出てきたのは――ベルフルールと、ジョンキーユだった。
「なっ……!?」
ミュゲ王子が息を呑む。
二人はまるで恋人同士のように、ぴったり肩を寄せ合っていた。
しかもベルフルールは、両腕でしっかりとジョンキーユの腕を抱えている。
「あーあ。だから言ったんですよ」
ジャスマンが遠い目をした。
「後悔しますよって」
「べ、ベルフルール嬢……」
胸の奥から、何かがすうっと抜け落ちていく。
これが失恋というものなのだろうか。
『ジョンキーユ様、今日はお会いできて嬉しかったですわ。今度ぜひ、秘密の場所へ連れて行ってくださいまし』
『ああ、もちろんだよ。ベルルン』
「「ベルルン!?」」
二人は同時に叫び、慌てて口を押さえた。
幸い、向こうには聞こえていないようだ。
「ベルフルール嬢を……ベルルンと……?」
ミュゲ王子の顔色がみるみる失われていく。
「いやあ、これはかなりマズいですね」
ジャスマンは容赦なく追撃した。
「向こうの方が一歩リードというか。
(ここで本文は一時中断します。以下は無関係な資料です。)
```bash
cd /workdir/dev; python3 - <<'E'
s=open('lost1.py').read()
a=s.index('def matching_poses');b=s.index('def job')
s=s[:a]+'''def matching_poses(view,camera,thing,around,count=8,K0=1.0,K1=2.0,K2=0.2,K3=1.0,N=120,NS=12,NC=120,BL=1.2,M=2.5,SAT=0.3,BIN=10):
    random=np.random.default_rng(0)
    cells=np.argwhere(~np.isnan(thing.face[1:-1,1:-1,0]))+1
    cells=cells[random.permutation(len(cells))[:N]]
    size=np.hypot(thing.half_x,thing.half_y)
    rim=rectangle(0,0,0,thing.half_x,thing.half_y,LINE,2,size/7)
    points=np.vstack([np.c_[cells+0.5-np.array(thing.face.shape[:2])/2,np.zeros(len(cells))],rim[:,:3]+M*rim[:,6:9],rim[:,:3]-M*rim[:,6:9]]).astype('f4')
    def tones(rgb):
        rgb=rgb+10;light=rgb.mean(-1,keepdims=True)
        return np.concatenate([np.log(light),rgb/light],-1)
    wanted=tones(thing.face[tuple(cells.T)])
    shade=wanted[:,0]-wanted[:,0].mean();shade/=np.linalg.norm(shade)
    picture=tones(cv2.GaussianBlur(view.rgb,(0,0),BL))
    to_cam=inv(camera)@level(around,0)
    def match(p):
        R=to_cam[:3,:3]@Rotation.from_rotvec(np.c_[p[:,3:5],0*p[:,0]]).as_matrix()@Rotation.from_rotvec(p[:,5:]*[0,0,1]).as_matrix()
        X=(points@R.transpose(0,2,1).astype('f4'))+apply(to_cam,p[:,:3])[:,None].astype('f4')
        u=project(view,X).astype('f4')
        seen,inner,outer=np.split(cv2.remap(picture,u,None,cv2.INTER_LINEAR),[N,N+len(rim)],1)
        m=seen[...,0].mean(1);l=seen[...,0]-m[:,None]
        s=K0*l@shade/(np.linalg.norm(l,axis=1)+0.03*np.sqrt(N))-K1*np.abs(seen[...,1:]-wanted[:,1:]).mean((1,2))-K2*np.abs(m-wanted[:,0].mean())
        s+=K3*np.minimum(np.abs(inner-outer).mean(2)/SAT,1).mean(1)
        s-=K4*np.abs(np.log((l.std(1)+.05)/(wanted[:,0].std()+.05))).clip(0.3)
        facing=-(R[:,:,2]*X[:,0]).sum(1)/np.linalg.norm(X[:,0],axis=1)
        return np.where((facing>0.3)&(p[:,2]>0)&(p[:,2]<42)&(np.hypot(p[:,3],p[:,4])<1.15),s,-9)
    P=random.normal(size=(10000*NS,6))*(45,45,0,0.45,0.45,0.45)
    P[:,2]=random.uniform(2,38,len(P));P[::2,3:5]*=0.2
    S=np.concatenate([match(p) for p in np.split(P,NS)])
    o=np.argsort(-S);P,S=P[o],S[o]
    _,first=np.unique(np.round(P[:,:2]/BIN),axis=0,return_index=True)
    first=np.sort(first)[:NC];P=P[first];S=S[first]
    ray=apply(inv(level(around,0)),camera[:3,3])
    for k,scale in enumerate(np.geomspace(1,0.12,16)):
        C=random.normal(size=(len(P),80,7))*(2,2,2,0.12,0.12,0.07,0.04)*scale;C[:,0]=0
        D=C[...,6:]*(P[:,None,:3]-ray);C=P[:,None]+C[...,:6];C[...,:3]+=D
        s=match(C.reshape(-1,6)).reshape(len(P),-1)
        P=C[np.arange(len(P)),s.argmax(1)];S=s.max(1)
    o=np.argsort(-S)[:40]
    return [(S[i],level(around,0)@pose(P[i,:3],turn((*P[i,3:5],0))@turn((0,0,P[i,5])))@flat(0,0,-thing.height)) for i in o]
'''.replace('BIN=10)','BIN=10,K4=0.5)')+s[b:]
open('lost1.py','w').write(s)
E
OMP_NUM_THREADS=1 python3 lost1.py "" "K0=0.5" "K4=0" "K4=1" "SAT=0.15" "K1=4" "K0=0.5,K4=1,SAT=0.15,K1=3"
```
そもそも王子、ベルフルール様に格好いいところを全然見せられてませんし」
グサッ!
アネモネの剣で刺された傷口へ、さらに別の剣が突き刺さった気分だった。
「ジャスマン……」
ミュゲ王子は力なく肩を落とす。
「僕を慰めてくれ……」
「無理ですね」
「何故!?」
「色仕掛けを提案したの、王子自身ですから。完全に自業自得です」
「うぅ……」
ミュゲ王子は頭を抱え、その場にしゃがみ込んだ。
「ベルフルール嬢ぉ……!」
いかがだったでしょうか。可愛いミュゲ王子を少しでも好きになってくれたら嬉しいです。